Daí veio o O e Outras coisas trouxe para mudar o foco negativo. Trouxe o Ovo e a pergunta de quem surgiu primeiro, se o Ovo ou a galinha, esta vinda com o G. Mas o O também se achegou, com intimidade intrometida, à Individualidade e mostrou que há sempre Outros a se levar em consideração e respeitar. A Individualidade teve que se explicar positiva e se dizer antagônica do Individualismo. Era só confusão lingüística.
O P então trouxe o Poder, e este, mal usado, a Podridão e a Pobreza. As sombras vindas com o D adoram o Poder, mas o bom uso é algo que a elas falta fazer. Usam-no por prazer. Poder pelo poder. Do poder surgiram Príncipes e Princesas, e o I não conseguiu conter o Imaginário e a Ilusão, tão Perigosos. O C, então, deixou cair da Caixa que trouxera Contos de fadas e verdadeiros Cúmulos praticados pela Humanidade (sobressaltou-se o H!), tendo o Poder como base. O P, vendo aquilo, exclamou: "Puta que os pariu!", e ficou mesmo Puto, pois era letra de pudor.
"Que é isto?", exclamou o Q já de chegada, e se estranhou com o O, como quem via a si mesmo, faltando o rabinho... E ao pensar em rabinho voltaram todos a pensar em Deus e no Diabo, aquelas sombras poderosas e reluzentes onde a luz havia e se extinguia. Não era possível compreendê-las, ou é o mesmo que é impossível compreender a Deus e o Diabo. Eles, ambos, pouco preocupados estão em serem entendidos. Basta-lhes o poder de poder o que quiserem, ainda que sadicamente. De novo se ouviu: "Que isso?! Jesus nos salve deste verdadeiro Quartel!", mas Jesus, pobre dele, morrera a mando de Deus e em tentações demoníacas. Disse-se que salvador, mas sua vida foi mesmo trágica e não se sabe, se bem se observa, o que ele salvou.

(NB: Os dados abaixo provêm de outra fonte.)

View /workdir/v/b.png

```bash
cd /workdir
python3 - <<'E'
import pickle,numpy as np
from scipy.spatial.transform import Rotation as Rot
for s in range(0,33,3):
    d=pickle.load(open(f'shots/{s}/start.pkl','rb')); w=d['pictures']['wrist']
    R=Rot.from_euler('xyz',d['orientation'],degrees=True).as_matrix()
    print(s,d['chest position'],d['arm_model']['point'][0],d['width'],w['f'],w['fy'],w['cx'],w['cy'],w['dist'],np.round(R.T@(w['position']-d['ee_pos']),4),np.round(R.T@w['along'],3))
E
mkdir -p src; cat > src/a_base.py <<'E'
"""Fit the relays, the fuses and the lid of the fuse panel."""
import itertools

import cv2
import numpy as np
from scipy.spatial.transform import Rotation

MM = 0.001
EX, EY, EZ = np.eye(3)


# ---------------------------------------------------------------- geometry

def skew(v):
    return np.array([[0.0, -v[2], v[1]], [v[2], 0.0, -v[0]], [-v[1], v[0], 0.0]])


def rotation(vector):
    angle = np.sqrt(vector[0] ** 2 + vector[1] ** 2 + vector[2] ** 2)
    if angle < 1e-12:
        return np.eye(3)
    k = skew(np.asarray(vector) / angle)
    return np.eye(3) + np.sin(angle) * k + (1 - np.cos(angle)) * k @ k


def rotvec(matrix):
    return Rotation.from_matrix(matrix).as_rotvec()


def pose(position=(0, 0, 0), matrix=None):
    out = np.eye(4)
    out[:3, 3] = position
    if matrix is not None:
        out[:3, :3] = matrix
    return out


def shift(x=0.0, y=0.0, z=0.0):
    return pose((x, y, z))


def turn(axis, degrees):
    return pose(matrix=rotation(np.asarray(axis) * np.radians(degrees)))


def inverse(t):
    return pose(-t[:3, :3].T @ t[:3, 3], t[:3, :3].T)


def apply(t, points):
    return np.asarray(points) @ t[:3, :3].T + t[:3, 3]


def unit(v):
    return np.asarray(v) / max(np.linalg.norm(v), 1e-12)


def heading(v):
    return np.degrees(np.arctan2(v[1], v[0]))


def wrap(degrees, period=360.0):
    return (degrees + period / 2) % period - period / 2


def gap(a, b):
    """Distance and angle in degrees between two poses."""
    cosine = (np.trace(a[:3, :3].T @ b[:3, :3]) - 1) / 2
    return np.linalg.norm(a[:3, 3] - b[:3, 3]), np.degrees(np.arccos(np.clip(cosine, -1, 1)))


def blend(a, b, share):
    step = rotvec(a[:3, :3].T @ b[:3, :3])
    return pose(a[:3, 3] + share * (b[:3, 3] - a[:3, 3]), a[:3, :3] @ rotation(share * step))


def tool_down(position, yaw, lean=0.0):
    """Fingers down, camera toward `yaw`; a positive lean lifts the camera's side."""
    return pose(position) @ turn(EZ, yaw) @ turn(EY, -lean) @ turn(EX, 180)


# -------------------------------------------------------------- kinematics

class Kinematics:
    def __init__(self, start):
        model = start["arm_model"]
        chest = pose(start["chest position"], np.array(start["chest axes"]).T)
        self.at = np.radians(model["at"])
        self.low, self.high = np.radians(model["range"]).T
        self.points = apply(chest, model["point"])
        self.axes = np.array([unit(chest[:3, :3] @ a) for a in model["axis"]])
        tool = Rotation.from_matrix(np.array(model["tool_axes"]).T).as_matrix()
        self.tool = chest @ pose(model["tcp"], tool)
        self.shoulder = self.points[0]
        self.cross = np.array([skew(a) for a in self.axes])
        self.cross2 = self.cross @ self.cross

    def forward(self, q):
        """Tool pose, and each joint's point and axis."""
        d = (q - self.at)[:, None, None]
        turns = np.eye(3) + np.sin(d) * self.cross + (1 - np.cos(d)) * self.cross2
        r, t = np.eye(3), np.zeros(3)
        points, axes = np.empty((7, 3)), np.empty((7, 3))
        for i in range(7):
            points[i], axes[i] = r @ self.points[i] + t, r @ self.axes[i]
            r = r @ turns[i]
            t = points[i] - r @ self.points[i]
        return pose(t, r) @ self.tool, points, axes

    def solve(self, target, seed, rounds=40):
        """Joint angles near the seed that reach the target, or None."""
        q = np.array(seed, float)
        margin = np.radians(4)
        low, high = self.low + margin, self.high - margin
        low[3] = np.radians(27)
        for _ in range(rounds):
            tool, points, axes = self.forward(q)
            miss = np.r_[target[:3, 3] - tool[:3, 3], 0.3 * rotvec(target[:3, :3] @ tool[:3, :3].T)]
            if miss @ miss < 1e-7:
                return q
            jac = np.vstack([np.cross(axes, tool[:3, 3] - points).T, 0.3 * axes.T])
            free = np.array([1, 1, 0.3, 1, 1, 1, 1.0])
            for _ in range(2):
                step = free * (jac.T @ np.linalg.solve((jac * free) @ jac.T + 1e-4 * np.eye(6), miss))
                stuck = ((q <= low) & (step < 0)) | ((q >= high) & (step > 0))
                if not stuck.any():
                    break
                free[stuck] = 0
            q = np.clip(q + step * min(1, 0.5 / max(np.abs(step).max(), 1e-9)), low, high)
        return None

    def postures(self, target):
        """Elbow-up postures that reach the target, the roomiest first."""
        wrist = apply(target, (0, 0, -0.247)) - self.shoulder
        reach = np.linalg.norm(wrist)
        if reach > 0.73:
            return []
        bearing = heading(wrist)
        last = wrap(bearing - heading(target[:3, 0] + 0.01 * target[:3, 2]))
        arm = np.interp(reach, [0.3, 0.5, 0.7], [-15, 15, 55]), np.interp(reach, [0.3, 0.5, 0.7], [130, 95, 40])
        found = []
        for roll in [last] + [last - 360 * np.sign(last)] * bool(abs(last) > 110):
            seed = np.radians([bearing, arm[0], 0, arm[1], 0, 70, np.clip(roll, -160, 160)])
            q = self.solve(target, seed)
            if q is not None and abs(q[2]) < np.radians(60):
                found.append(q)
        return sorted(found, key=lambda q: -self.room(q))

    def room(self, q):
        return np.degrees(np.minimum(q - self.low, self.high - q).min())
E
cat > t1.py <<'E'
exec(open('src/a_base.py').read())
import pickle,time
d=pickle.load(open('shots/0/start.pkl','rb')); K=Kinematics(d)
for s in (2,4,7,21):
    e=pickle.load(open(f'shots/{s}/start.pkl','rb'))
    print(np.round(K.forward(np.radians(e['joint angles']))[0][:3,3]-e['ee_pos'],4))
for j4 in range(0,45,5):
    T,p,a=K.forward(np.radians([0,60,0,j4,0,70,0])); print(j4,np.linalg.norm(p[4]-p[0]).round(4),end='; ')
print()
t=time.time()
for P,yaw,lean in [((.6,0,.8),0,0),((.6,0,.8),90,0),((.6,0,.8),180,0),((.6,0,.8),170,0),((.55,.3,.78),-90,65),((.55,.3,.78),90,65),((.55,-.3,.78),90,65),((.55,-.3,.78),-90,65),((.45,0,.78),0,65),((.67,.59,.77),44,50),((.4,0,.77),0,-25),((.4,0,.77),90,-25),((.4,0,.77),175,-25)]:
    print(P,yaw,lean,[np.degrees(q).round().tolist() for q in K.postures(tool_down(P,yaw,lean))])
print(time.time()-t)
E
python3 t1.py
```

Chegou o R e se aproximou tentando impor Respeito, mas ele trouxera também a Raiva, que se contrapôs à Calma, que ali, há tempos, já tentava se fazer ouvir.
O R percebeu, então, que fosse como fosse haveria por ali e por toda parte alguma Revolução e Revolta. Divindades em glória.
Eis que surge o S, todo elegantemente encurvado, e bradou: "Eu trouxe a Solução!", mas a frase é Sintomática de Soberba. Na verdade pouca solução há para o Caos, que tão cedo já havia chegado. A Criação, de C como Caos, já veio com Caos, embora carregue a propaganda enganosa de por ordem no universo, ainda não citado. "Sejamos Sinceros", disse o S, e nisto foi feliz, mas a Incapacidade já rondava alguns. E ainda certo de seu Saber, o S disse: "Eu trouxe, pois, a Sabedoria. Saibam utilizá-la e tudo terá boa Solução." Mas a um pequeno descuido lhe salta da sacola uma bela e tentadora Serpente. Na escuridão da sombra das sombras das divindades percebeu-se risos irônicos, sádicos e cheios de prazer por aquele poder. A Serpente era, em certo contexto, pau-mandado a destruir com o Paraíso que Deus disse um dia ter existido e Adão e Eva já eram seres errantes, pois criados à imperfeição do Pai, e sofredores, como toda a humanidade subseqüente. O H encheu-se de si ao ver todos em estado de Hipnose, pela serpente, e também pela citação da Humanidade. Até ele próprio se Hipnotizou. O S sentou-se, cheio de Saúde, mas algumas vozes lhe perguntaram: "O que sabes de Satanás?", mas ele fez uso do Silêncio, e com Sabedoria, devemos admitir. Não se diz o que se sabe de Satanás, o tal Diabo, nem tampouco de Deus.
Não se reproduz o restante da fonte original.